Bab 3

23 2 0
                                    

Rasanya sudah tidak ada lagi jarak antara mobil merah Gavrila dengan sedan hitam di depannya, juga setiap mobil dengan mobil yang lainnya. Macet sekali, lampu lalu lintas yang menyala merah seakan enggan bertukar dengan hijau.

Gavrila menghela napas, antara kesal dengan kemacetan Jakarta yang semakin menggila dan gugup yang ia rasakan. Ia menginjak sedikit pedal gas, lalu kembali menarik rem tangan. Ia meraih ponselnya yang ia letakkan di jok sampingnya saat benda hijau tipis itu berbunyi.

Seketika jantungnya berdetak cepat. Langsung ia usap layar tipis itu, lalu menempelkannya di telinganya sambil menggigit bibir. Ia ingat sekali dengan kalimat Gerrard sekitar setengah jam lalu yang disampaikan melalui nomor yang kini menghubunginya.

"Ini nomor darurat gue. Save. Kalau gue telepon pake nomor ini, langsung dateng ke tempat yang gue sebutin. Saat itu juga."

"Eng... ya, halo?"

"Lo dimana, sih?"

Gavrila meringis mendengar suara ketus Gerrard di sebrang sana. "Sa-sabar. Ini macet."

"Gue tanya lo dimana." Gerrard, dengan suara datarnya berkata lalu menghela napas. Rasa-rasanya ia harus menyediakan kesabaran penuh untuk menghadapi gadis ini.

"E-eh. Aku di... di jalan raya yang di depan komplek Dwi Citra. Tapi macet banget, aku gak bisa masuk ke dalam."

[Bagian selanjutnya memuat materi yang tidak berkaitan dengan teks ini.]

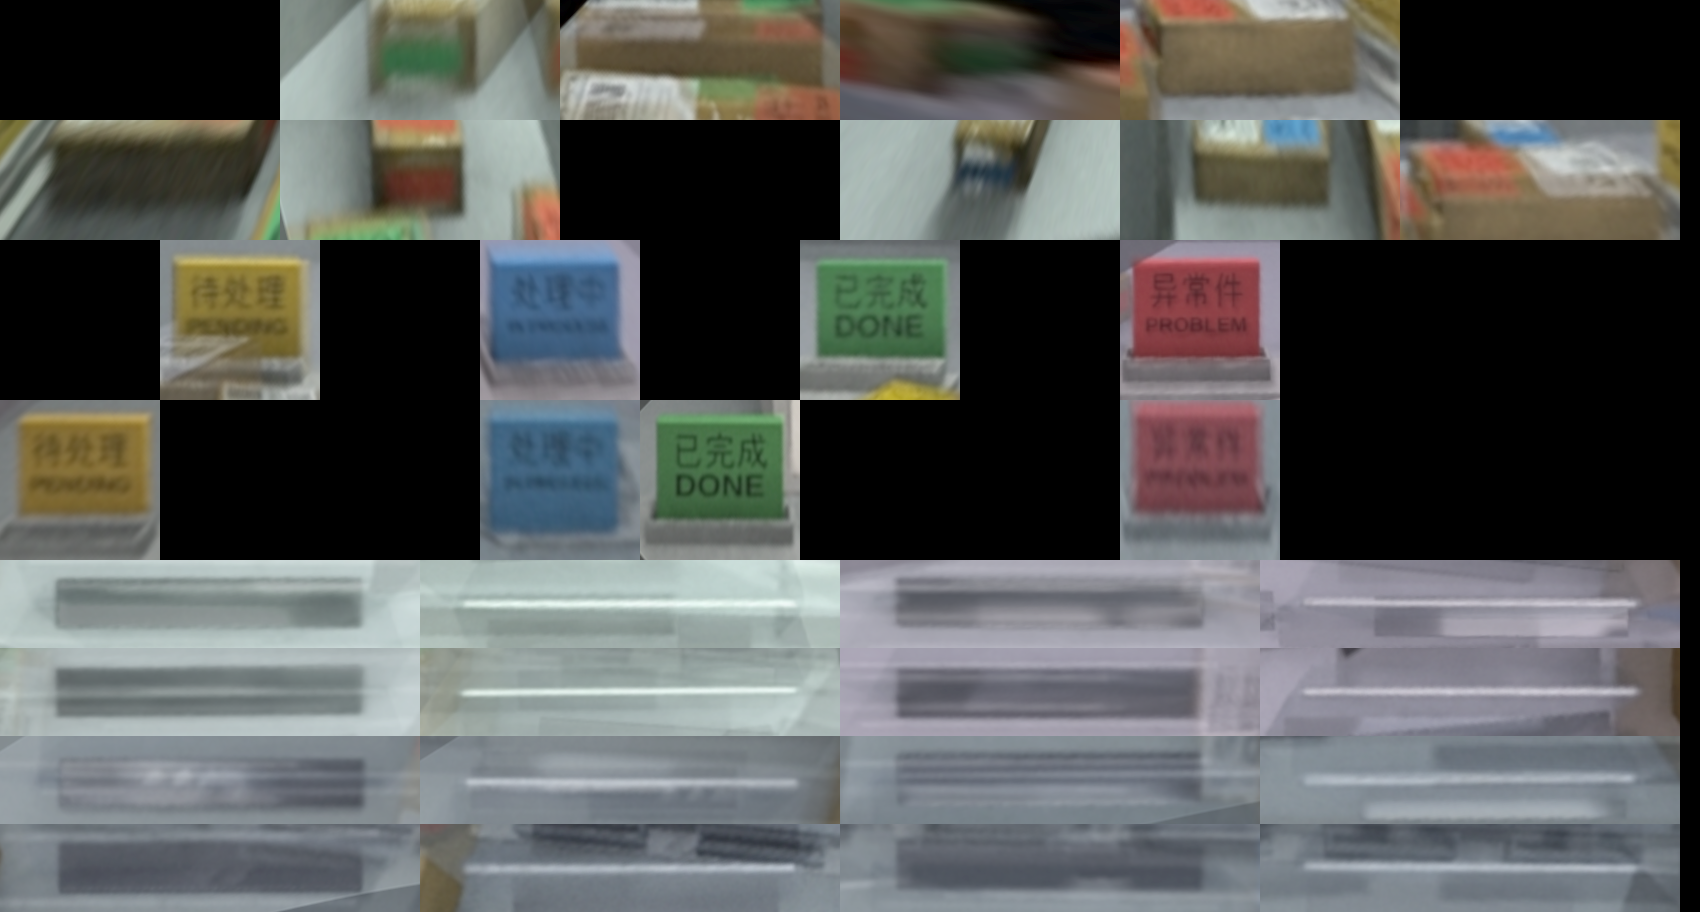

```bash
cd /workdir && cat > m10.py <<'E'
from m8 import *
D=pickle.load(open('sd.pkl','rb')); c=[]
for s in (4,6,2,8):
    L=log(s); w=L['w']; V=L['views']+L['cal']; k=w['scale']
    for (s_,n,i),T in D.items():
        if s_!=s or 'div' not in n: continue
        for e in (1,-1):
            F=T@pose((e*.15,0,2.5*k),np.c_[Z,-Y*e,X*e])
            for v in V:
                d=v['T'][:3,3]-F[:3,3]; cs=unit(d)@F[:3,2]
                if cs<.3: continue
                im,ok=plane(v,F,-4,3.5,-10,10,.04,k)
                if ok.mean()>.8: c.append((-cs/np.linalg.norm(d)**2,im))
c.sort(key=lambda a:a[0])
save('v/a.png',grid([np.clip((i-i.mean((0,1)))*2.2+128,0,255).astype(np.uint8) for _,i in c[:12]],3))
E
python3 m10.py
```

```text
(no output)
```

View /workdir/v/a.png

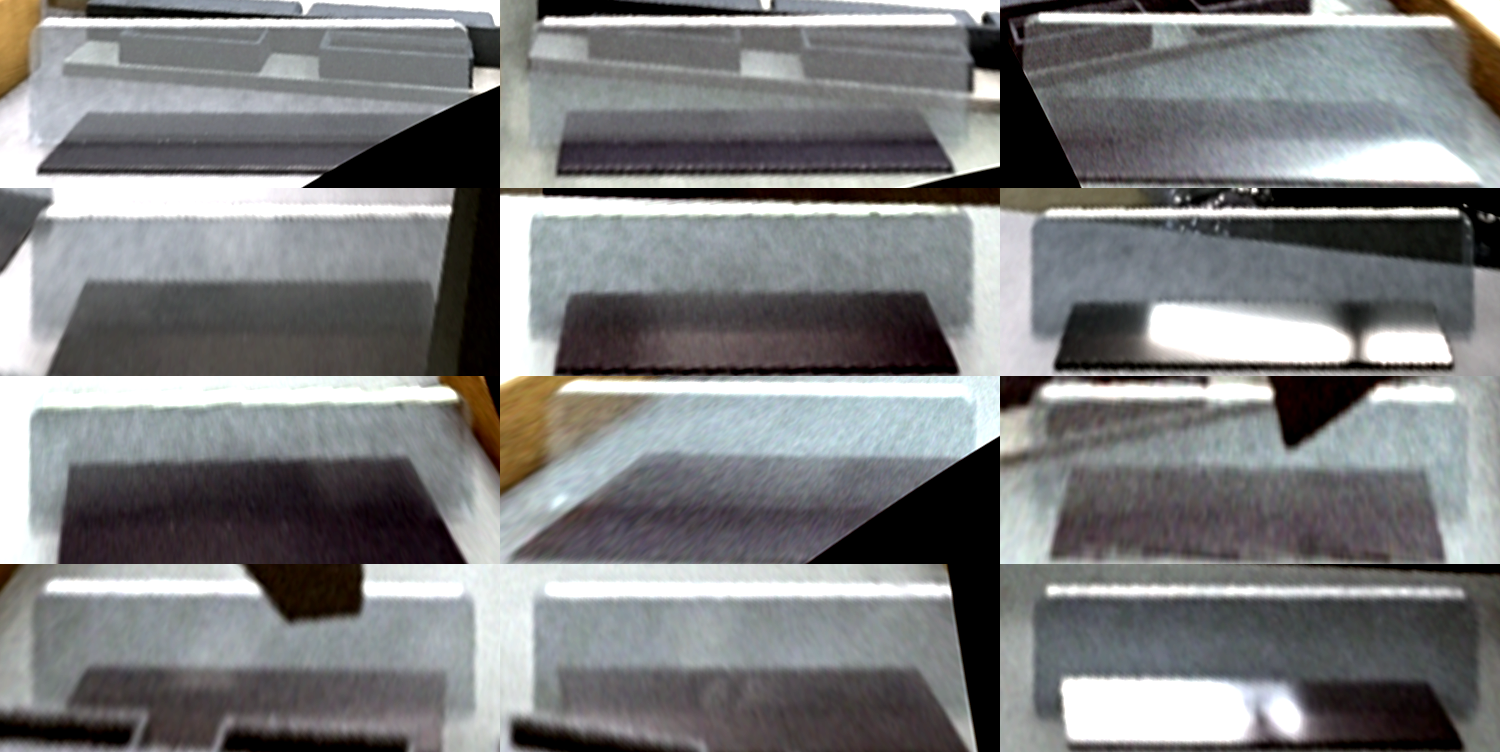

Gerrard berdecak pelan. Gavrila kembali menginjak pedal gasnya setelah lampu hijau yang cukup lama memberikannya waktu yang cukup untuk berjalan berbelok memasuki komplek.

"Cepet dikit."

Gavrila menghela napas, meletakkan ponselnya kembali setelah sambungan telepon terputus. Dengan sebal Gavrila menekan klakson panjang saat dilihatnya antrian mobil panjang di hadapannya. Sepertinya ada salah satu rumah di sana yang sedang mengadakan acara dengan tamu yang banyak—dan memakai mobil.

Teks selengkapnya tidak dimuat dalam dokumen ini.